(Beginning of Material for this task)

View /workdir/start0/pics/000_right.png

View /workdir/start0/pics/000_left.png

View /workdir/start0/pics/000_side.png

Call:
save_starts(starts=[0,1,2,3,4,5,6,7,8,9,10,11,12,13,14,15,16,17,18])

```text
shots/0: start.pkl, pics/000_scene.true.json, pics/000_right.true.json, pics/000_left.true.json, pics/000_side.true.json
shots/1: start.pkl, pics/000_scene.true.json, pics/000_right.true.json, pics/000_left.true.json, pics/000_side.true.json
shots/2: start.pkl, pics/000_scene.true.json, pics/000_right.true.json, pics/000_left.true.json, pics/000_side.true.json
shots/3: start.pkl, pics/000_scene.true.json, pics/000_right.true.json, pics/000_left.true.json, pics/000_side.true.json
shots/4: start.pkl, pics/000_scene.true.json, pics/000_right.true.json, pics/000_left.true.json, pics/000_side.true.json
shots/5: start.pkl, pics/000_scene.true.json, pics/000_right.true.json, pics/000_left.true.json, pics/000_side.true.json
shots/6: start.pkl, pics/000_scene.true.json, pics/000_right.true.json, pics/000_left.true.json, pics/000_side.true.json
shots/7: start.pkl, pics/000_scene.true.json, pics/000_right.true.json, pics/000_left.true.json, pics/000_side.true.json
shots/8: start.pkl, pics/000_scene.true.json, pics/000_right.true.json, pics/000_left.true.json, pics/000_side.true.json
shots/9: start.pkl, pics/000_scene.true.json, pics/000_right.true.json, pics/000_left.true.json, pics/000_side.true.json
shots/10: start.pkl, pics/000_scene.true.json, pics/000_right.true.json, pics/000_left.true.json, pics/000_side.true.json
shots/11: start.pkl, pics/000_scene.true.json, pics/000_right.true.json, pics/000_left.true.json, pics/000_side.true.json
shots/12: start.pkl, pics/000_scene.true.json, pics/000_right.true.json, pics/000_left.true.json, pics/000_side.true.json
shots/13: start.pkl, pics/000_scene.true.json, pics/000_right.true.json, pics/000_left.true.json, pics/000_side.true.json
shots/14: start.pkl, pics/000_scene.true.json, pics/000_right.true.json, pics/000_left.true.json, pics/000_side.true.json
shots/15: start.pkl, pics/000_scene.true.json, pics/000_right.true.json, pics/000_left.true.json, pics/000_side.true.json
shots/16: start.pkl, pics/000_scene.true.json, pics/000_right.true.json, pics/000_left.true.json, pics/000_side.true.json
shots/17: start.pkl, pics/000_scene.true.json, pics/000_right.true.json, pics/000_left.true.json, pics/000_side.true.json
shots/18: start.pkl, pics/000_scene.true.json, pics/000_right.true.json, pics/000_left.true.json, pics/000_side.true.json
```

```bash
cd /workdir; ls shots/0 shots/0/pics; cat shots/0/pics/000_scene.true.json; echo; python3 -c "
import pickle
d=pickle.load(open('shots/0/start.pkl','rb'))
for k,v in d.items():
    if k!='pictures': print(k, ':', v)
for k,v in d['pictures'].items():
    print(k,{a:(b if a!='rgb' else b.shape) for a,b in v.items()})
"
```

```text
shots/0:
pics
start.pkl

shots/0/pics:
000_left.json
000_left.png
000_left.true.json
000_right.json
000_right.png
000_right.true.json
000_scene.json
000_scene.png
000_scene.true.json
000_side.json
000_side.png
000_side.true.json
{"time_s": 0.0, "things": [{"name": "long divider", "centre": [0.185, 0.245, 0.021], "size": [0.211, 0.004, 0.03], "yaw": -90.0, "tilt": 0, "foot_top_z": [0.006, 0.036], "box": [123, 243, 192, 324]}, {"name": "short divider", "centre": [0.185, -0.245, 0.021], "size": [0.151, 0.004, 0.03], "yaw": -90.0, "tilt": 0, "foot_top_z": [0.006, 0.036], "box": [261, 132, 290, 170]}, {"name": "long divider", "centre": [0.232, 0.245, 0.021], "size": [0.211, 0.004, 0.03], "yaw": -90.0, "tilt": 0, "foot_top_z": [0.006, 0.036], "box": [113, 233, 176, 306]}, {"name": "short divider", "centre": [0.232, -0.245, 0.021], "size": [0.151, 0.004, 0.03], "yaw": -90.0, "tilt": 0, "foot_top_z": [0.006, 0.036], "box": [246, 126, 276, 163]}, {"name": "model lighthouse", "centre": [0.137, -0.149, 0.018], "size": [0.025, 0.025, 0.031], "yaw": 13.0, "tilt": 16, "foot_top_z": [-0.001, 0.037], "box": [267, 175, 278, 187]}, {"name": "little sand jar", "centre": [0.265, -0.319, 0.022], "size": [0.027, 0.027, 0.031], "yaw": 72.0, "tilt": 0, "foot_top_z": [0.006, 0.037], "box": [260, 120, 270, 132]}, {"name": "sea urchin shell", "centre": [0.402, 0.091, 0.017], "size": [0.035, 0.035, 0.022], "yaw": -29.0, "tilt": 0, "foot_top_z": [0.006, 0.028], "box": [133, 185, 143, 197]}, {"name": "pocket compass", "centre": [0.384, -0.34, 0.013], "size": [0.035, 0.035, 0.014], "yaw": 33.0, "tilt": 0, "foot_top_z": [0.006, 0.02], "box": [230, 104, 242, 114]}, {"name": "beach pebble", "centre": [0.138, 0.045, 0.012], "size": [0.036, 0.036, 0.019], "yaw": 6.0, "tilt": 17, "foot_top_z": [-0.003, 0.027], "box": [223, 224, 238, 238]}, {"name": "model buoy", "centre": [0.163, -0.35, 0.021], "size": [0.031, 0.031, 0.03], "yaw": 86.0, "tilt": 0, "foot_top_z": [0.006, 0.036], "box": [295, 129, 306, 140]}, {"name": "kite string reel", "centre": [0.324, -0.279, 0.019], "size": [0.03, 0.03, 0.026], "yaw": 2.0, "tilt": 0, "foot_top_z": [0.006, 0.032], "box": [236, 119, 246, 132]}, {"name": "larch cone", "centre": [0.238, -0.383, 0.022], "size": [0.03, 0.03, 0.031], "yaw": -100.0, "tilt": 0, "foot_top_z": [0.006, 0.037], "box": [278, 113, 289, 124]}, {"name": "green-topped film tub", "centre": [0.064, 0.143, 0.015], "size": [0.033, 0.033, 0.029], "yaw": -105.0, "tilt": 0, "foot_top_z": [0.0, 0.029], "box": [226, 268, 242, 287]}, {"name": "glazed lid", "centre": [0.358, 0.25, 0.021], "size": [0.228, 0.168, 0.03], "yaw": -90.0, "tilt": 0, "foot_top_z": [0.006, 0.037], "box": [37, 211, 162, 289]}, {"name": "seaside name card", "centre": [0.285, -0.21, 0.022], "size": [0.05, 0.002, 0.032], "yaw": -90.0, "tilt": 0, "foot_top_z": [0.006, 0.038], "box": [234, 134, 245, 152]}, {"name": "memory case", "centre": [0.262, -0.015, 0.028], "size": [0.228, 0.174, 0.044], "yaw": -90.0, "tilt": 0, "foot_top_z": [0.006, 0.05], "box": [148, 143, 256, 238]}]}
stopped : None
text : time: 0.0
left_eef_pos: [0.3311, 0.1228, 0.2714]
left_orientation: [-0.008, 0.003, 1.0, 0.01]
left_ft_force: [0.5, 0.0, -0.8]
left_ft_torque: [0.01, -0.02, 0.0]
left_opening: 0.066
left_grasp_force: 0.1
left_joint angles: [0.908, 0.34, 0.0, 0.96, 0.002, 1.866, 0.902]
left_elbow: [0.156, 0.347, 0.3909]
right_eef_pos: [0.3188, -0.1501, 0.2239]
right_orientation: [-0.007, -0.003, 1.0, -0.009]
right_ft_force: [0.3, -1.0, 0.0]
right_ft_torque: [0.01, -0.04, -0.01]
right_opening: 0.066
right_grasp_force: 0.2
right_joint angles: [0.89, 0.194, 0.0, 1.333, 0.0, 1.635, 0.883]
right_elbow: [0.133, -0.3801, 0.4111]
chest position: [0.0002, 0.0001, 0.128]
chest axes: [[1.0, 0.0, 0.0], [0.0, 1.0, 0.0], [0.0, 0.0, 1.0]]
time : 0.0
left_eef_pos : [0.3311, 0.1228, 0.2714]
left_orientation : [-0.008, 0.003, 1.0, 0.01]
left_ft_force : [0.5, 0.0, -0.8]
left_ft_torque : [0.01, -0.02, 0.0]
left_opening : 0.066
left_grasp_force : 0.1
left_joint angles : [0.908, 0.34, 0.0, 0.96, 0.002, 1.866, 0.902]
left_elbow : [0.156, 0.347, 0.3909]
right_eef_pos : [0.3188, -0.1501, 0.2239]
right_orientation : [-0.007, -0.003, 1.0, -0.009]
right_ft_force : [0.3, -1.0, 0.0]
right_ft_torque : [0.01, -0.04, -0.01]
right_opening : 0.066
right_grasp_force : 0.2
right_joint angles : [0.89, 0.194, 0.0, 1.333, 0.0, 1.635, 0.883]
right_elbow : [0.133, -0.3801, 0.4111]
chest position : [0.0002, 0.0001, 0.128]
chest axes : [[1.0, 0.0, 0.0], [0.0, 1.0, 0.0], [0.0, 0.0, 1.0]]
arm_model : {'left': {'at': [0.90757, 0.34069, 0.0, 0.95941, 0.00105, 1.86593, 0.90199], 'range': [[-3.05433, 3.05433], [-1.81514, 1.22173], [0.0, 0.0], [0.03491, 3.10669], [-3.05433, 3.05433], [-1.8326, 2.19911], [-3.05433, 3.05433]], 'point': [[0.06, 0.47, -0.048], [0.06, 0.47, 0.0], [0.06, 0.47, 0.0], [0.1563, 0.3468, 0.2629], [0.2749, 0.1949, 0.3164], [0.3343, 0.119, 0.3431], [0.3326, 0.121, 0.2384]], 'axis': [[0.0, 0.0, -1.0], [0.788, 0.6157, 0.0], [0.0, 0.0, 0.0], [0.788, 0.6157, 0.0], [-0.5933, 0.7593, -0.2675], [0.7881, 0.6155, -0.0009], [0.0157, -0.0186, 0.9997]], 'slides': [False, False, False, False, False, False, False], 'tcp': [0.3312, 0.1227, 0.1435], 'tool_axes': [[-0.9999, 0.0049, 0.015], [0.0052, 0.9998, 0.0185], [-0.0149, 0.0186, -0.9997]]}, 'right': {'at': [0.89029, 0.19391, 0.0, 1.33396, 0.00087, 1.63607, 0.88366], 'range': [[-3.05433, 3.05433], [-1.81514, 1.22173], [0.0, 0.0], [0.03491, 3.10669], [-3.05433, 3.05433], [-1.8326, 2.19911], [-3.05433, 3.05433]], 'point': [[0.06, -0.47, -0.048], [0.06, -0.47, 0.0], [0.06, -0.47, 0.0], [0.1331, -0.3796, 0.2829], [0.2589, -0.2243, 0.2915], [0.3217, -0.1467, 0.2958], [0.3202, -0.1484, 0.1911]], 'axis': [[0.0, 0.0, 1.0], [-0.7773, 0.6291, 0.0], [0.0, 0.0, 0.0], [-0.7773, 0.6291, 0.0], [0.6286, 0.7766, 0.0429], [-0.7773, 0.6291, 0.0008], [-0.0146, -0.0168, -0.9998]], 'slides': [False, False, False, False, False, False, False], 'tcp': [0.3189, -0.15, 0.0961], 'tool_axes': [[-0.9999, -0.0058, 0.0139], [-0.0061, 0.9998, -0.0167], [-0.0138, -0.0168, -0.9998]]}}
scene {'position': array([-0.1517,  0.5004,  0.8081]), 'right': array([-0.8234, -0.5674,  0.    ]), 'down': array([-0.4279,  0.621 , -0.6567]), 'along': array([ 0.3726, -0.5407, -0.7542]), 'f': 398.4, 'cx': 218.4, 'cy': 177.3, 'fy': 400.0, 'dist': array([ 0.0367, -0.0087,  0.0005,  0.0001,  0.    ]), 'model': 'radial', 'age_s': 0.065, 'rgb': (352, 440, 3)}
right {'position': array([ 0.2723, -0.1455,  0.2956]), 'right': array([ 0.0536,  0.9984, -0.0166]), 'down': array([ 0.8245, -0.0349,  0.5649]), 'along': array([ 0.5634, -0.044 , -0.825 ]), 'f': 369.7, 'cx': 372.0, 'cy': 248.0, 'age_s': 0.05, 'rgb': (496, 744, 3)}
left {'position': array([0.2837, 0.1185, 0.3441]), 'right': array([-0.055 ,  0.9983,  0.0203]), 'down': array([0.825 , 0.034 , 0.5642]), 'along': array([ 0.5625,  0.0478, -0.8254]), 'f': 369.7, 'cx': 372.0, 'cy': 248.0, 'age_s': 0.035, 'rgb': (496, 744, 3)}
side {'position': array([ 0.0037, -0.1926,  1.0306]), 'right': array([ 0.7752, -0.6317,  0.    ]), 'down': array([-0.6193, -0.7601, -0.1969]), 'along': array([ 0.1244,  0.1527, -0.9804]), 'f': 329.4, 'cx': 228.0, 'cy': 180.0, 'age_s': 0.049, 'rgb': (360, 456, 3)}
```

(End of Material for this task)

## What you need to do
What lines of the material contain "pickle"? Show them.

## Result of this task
import pickle
d=pickle.load(open('shots/0/start.pkl','rb'))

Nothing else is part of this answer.